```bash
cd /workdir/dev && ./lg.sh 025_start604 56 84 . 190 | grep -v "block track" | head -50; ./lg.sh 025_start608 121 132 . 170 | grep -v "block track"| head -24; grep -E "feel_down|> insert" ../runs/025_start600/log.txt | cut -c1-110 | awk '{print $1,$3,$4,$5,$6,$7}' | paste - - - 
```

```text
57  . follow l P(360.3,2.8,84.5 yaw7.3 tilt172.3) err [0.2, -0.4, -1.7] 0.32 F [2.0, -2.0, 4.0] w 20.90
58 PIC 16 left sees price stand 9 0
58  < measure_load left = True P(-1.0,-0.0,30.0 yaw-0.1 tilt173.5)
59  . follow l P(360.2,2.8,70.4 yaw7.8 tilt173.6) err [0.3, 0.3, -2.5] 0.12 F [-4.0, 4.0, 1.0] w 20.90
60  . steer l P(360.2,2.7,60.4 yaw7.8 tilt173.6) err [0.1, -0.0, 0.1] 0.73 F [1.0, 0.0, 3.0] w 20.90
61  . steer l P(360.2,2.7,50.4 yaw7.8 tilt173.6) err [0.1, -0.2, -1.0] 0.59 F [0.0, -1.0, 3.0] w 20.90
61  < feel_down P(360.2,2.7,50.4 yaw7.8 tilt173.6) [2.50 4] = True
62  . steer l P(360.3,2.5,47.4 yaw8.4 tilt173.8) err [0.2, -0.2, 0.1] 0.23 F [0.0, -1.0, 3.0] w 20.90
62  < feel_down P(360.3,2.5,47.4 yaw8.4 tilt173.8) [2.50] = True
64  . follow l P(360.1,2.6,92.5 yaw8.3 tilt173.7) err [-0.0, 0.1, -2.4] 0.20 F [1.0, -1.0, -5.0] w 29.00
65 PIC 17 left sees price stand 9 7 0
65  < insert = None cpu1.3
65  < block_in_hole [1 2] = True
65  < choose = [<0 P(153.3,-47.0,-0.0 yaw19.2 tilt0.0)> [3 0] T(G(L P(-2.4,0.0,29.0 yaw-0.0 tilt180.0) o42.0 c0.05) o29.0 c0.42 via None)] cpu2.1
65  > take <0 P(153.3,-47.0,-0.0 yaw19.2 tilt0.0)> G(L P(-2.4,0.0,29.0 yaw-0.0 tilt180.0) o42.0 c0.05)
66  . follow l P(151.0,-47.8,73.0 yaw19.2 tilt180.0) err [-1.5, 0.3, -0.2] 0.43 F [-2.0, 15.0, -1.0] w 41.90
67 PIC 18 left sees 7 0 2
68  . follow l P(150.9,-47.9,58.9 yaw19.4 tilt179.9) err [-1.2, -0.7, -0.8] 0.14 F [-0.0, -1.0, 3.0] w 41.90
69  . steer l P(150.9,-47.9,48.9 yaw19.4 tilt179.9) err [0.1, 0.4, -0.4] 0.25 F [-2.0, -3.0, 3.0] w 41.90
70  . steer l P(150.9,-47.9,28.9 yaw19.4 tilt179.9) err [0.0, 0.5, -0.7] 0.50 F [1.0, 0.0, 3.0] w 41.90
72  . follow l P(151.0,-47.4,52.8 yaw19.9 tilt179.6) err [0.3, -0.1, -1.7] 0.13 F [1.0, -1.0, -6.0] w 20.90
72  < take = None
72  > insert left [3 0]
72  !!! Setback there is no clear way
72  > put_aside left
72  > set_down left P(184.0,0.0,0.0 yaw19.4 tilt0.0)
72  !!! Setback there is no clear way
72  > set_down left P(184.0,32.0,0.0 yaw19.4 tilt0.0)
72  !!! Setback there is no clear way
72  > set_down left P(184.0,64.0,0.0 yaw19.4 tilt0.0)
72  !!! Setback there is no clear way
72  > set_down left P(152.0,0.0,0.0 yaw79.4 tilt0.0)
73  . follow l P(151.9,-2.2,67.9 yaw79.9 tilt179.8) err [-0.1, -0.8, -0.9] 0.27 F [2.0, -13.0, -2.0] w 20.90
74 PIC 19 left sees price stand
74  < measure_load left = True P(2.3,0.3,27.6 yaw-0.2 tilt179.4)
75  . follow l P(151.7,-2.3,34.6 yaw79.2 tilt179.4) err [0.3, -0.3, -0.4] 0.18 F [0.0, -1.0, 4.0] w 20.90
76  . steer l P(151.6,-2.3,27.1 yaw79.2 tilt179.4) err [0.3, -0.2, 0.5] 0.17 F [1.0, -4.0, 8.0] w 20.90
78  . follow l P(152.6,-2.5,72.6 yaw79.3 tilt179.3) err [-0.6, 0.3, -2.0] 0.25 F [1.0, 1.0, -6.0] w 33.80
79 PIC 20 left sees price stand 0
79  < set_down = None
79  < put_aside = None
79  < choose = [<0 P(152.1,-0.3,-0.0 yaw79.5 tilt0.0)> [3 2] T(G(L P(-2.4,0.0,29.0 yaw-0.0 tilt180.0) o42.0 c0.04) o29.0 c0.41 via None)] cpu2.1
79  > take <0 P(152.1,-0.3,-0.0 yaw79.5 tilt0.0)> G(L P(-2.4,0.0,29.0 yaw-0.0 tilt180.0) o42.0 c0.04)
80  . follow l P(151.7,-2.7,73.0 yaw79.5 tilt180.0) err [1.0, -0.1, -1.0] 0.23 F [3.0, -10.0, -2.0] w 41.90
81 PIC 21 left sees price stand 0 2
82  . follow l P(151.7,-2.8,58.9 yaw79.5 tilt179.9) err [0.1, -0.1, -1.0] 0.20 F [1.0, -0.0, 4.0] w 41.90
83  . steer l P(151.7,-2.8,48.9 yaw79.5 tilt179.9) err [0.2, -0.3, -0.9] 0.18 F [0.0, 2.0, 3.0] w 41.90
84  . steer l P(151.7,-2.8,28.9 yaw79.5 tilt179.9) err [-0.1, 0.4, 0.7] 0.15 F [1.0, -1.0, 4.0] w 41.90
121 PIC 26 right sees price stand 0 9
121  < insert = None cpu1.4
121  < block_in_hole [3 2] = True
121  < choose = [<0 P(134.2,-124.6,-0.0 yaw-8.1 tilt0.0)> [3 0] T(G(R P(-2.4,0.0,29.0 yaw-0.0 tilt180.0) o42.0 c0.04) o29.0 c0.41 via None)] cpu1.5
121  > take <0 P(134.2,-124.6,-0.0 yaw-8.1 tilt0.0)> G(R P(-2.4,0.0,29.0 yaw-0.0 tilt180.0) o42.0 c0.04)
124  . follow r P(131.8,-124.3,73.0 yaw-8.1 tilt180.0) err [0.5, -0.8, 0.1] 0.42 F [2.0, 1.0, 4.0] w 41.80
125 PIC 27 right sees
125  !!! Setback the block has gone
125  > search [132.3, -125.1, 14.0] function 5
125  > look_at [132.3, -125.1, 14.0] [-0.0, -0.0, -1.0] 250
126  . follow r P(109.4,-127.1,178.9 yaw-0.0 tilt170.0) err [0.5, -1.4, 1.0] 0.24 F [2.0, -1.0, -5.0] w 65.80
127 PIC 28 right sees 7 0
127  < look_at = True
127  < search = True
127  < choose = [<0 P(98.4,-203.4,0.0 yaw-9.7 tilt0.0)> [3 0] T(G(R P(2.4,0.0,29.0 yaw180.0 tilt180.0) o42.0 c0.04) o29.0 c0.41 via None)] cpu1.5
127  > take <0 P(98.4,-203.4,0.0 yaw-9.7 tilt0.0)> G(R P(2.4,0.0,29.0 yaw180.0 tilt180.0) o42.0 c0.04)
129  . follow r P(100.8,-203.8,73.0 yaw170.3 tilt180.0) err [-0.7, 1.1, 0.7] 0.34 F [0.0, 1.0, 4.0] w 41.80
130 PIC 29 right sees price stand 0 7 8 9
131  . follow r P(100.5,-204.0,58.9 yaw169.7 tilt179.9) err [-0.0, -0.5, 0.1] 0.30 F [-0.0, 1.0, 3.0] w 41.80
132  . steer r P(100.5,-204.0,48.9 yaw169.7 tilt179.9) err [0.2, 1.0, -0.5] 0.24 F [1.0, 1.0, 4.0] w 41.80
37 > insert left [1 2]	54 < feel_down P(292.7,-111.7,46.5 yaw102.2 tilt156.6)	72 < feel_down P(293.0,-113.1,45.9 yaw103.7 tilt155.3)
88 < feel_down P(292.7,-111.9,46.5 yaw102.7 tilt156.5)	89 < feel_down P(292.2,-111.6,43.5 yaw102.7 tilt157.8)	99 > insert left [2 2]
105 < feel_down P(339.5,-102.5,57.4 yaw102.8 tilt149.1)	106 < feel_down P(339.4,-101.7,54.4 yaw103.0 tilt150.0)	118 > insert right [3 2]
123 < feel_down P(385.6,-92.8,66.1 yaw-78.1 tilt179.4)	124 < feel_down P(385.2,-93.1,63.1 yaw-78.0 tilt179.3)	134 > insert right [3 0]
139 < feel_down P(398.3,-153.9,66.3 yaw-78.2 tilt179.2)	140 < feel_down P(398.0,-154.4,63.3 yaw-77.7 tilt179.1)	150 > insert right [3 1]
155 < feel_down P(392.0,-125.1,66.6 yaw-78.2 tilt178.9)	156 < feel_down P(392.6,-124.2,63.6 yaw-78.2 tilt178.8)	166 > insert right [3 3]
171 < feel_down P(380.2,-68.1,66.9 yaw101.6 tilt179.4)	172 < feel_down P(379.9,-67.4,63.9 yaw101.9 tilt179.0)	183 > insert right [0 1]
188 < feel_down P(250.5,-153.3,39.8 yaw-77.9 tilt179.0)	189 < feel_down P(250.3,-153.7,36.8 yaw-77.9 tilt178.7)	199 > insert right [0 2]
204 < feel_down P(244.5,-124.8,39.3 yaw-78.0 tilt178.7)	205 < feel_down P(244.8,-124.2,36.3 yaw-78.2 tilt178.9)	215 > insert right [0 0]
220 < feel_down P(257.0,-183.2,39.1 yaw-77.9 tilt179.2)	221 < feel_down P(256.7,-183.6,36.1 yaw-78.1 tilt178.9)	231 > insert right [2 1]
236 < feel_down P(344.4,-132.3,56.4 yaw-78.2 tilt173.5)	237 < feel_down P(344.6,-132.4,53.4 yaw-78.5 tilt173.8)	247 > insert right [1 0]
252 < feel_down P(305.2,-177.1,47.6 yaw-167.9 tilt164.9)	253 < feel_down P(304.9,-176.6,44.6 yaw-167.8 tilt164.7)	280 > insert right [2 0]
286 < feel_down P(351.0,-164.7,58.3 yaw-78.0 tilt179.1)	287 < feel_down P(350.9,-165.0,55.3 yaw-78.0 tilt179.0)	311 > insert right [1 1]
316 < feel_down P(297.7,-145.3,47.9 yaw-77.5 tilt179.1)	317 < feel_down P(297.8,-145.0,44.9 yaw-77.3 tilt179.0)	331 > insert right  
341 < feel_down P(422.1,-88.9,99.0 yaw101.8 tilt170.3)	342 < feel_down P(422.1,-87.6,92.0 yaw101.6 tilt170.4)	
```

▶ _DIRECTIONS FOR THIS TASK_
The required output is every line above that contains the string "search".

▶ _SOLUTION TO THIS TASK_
125  > search [132.3, -125.1, 14.0] function 5
127  < search = True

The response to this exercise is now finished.